Let me tell you - that cleared our past due problems up QUICKLY. Tenants won't pay rent on units with no running water and they get really pissed off when told that their landlord hasn't been paying his bills but he requires them to pay their rent on time.

Pete

Submitted by tibuan on February 24, 2009 - 2:05am.

spam post deleted

Submitted by macromaniac on February 24, 2009 - 8:33am.

Bottom Line:

Don't buy condominiums. Buy SFR's with no HOA. Trust me...you could create a whole TV sitcom around this...

Submitted by CDMA ENG on February 24, 2009 - 9:48am.

macromaniac wrote:
Bottom Line:

Don't buy condominiums. Buy SFR's with no HOA. Trust me...you could create a whole TV sitcom around this...

Don't you mean drama?

:P

CE

Submitted by jpinpb on February 24, 2009 - 10:26am.

More like reality tv.

Submitted by urbanrealtor on February 24, 2009 - 11:56am.

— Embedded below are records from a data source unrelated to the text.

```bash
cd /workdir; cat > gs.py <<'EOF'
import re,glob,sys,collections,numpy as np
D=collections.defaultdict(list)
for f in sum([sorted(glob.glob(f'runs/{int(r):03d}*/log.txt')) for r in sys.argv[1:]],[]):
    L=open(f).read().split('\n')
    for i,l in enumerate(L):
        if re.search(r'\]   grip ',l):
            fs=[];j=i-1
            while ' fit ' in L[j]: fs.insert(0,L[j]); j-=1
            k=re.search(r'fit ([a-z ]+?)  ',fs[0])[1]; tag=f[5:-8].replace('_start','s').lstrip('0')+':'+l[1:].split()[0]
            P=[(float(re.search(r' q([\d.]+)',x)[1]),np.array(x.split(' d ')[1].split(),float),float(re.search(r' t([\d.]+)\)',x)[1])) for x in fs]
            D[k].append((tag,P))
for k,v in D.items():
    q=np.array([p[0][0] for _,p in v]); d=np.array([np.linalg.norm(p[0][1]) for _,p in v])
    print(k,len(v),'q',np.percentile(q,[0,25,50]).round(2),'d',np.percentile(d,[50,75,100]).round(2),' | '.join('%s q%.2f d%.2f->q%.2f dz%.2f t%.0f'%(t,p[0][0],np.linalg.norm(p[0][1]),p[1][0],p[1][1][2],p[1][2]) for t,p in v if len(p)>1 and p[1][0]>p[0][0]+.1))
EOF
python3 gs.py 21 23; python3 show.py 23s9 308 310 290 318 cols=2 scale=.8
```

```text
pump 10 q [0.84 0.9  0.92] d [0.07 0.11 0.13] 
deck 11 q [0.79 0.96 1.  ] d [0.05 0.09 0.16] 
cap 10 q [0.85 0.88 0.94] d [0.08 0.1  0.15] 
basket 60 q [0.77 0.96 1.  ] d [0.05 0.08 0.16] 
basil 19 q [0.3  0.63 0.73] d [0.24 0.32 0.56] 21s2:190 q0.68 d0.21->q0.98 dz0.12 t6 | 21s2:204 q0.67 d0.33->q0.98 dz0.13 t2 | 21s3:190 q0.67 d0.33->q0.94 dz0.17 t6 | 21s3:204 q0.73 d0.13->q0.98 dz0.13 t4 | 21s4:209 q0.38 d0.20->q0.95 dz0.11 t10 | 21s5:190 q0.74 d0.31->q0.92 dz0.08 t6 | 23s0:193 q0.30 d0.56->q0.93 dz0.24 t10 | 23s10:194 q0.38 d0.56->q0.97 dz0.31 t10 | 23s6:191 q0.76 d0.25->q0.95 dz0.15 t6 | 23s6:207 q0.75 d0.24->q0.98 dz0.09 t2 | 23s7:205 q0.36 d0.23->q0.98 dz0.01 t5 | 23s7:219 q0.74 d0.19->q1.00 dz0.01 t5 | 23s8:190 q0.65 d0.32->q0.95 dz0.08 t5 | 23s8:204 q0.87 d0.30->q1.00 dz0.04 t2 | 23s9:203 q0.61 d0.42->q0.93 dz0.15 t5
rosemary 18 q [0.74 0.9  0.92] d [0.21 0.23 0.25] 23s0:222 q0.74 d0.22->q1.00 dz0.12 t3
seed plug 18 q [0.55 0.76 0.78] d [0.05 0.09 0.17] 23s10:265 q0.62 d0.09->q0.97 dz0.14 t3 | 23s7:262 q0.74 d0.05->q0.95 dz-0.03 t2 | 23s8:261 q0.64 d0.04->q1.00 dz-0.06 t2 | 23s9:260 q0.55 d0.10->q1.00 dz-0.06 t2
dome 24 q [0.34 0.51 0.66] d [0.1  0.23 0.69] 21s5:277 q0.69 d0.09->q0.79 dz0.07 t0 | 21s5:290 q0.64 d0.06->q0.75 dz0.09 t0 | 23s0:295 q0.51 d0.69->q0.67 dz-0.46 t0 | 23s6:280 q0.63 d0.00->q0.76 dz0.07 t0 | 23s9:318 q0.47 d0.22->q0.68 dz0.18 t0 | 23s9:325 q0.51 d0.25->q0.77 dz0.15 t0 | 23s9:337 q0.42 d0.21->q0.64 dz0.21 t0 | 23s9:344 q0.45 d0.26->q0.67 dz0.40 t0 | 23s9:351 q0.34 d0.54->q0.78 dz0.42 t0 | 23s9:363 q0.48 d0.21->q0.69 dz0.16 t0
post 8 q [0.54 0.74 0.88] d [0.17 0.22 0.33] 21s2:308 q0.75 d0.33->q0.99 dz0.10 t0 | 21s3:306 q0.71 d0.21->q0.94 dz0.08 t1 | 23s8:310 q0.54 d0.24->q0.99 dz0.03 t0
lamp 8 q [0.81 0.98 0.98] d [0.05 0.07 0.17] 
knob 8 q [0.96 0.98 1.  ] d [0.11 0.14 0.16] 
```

Most of the business I do is condos.

I have found that the biggest deciding factor in value is the competence of the management.

The biggest problems are always with the small (like 8 units) complexes that are self-managed.

My favorite was a couple of months ago where the "president" of the HOA had not held a meeting since 2006 and was currently running a deficit with a reserve account funded to the tune of about 30%.

Nobody even had a copy of the cc&r's and the insurance was insufficient for any type of lending.

In that case, I strongly suspect the president was just keeping the dues.

Even in the meltdown complexes, the professionally managed hoa's tend to minimize the likelihood of insolvency or unexpected assessments. Of course that does not eliminate the reality of living in a common-interest development.

Submitted by Diego Mamani on February 24, 2009 - 6:17pm.

I think this is an interesting subject. Some time ago I thought of lending money to HOAs to try to get some decent returns. But, what collateral can they offer? Liens on all the houses there? I would need to first do title searches to find out how many houses have any equity in them.

Submitted by davelj on February 24, 2009 - 6:38pm.

Diego Mamani wrote:
I think this is an interesting subject. Some time ago I thought of lending money to HOAs to try to get some decent returns. But, what collateral can they offer? Liens on all the houses there? I would need to first do title searches to find out how many houses have any equity in them.

Banks lend to HOA's routinely. They get a senior lien against the HOA's cash flow (dues). It's obviously not riskless, but if you put yourself at the very top of the payment chain - before any other expenses get paid - you should get paid back if the loan amount isn't absurd.

Submitted by Diego Mamani on February 24, 2009 - 7:35pm.

Thanks Dave. That sounds nice!

Submitted by paramount on February 24, 2009 - 11:33pm.

Our HOA hired Merit Properties to manage the day-to-day needs of the community.

Merit always seems to get the contract renewed, although I have I would never recommend Merit to any HOA.

We pay $92/month - if I ever move I will NEVER buy in a HOA again.